I think the fusion torch is still best, but maybe by slightly fewer orders of magnitude. Especially when a government says “hey, people can fly to orbit for $10, let’s put a $10 tax on them and we still won’t strangle the orbital commerce boom.”

That sounds as if you’re assuming that a couple of TLs in the future, the usual way that people support themselves will be by “labor.” I’m not sure that that assumption is justified.

In the broad sense, where “labor” means productive work, there have been eras when labor was not highly regarded, and when what people thought desirable was ownership of capital. Anywhere in the range of years from Jane Austen from P.G. Wodehouse will give you a look at such a culture. Of course, the Victorians had factory workers, and before them the Romans had slaves; but in an advanced economy, perhaps capital (in the form of AI) can provide the “slaves,” and the normal human condition will be to own capital and get income from it.

In the narrower sense, you could have humans who do “work,” but who do so using large amounts of capital—tools, equipment, plant, and so on—and who don’t get paid “wages” or “salary” for it.

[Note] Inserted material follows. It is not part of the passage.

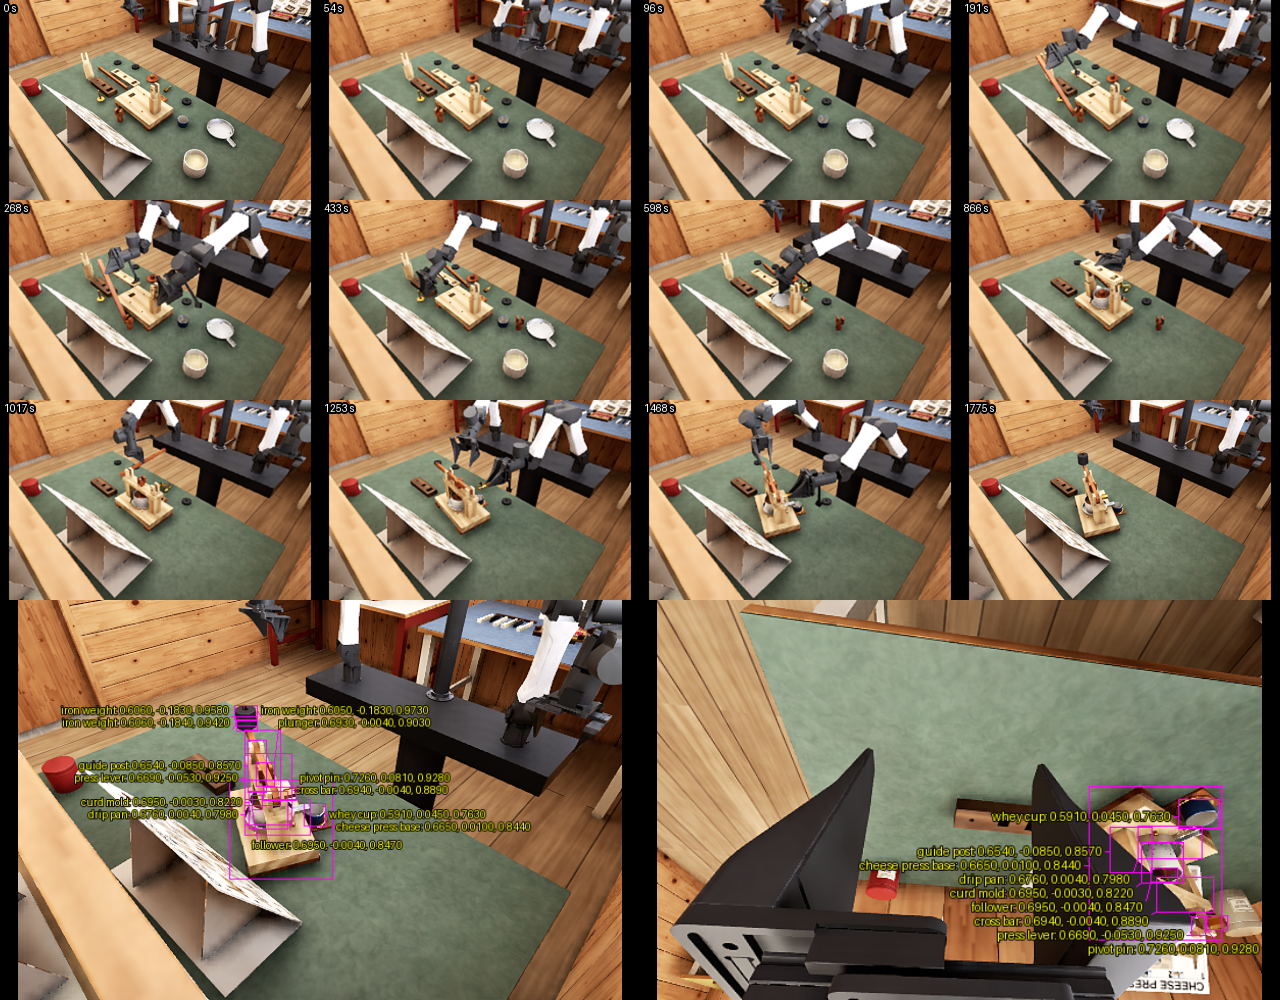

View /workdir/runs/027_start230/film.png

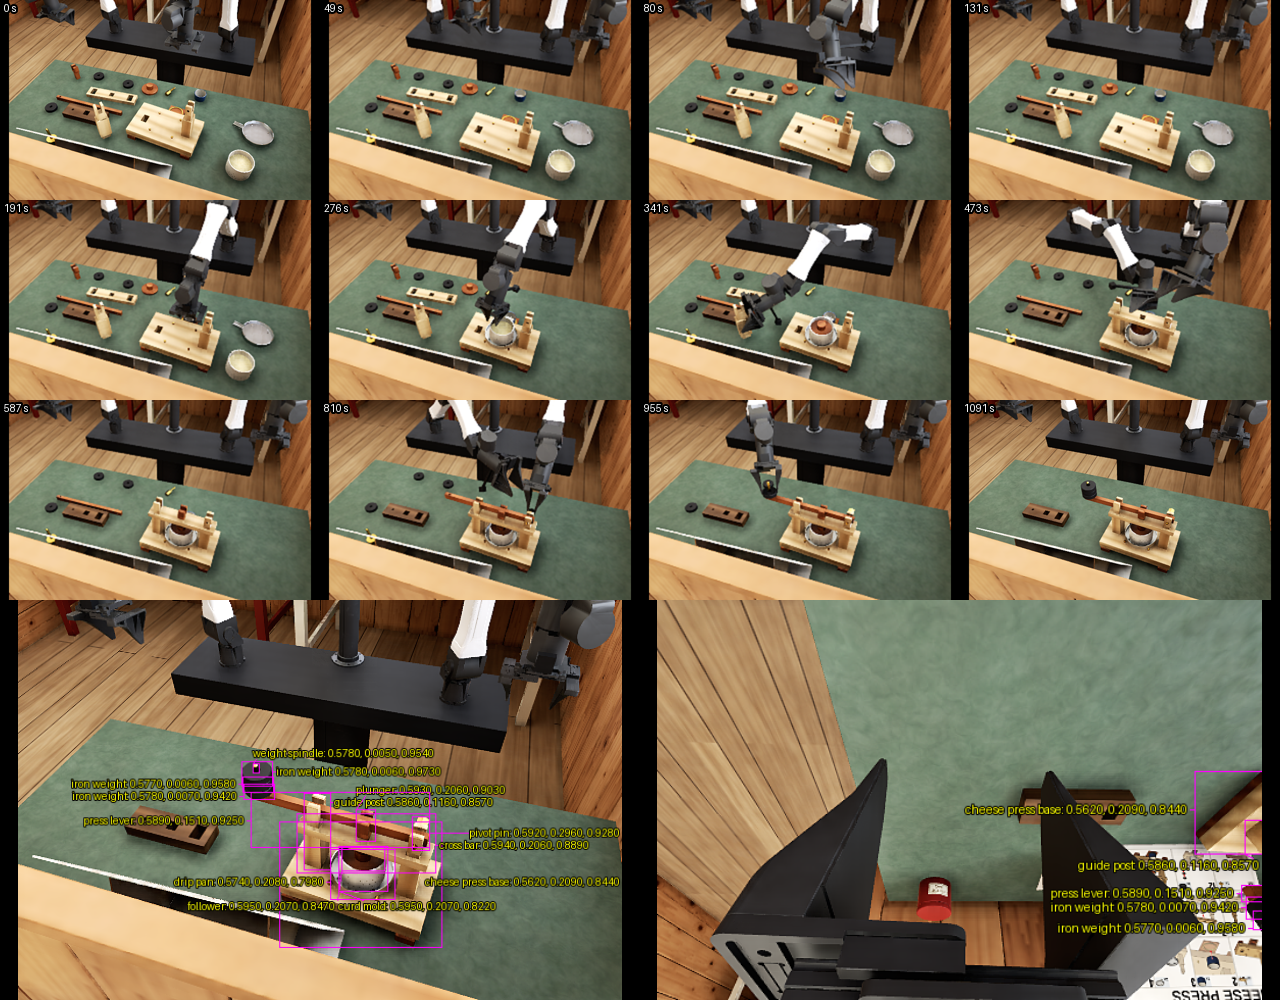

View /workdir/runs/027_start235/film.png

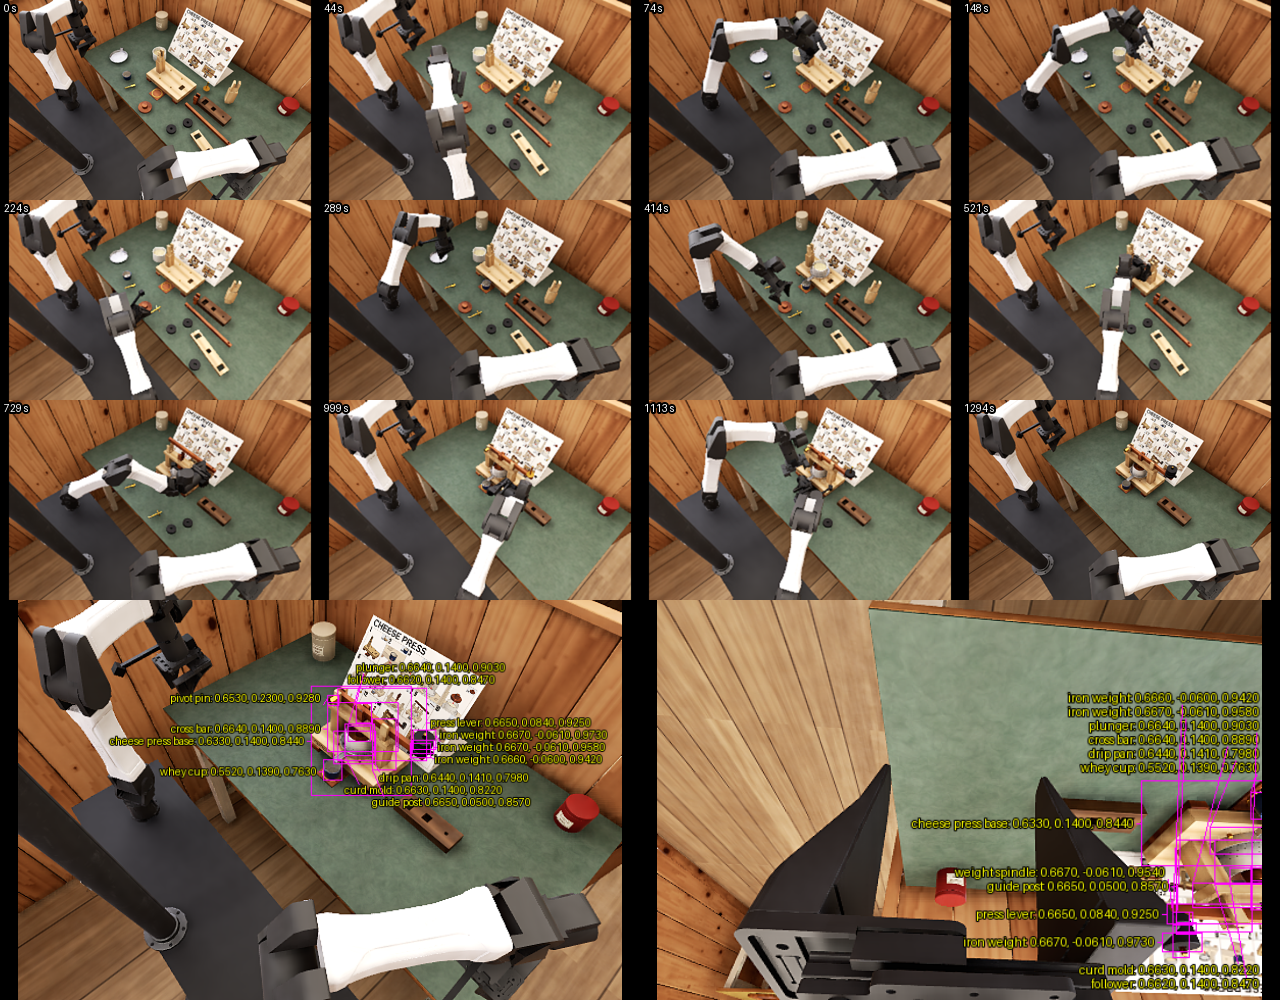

Sorry, I was being ironic.

Ah, humor! I’m really bad at recognizing humor.

And I at making it.

I’ve thought a lot about the post-labour economy; it’s important for Flat Black, and will begin in my lifetime, I think. I wrote about it on the SJGames forum once, but got such hostile reactions that I had to delete the posts. I’ll get something committed to electrons as part of this exercise, but not in the “space travel” section of the “technology” chapter.

I repeated the exercise using winged shuttles and assuming a deadstick re-entry. That involved reducing the payload by one system, adding the cost of winged and one system of steel armour (steel!), and halving the fuel costs. (launches and landings are a join product with identical supply curves because of Kirchoff’s Junction Rule for vehicles; the fares and freight rates will not split into cheap landings and expensive launches, even though it seems that launches cost fuel and landings don’t.)

The optimisation was dull. Drive spec ended up not changing for any drive type except for fusion torch with normal thrust using hydrogen. Launch costs came down by 47% for the antimatter plasma torches, but went up 0.05% for AM thermal with high thrust and water propellant. Fusion torch with normal thrust using hydrogen is still the bomb, with its cost per system of payload down from G$140 to G$131. The difference is small enough that any per-launch cost that is structured like a docking charge or runway fee (i.e. independent of payload) and over G$150 would tip things back to the slightly more capacious wingless design.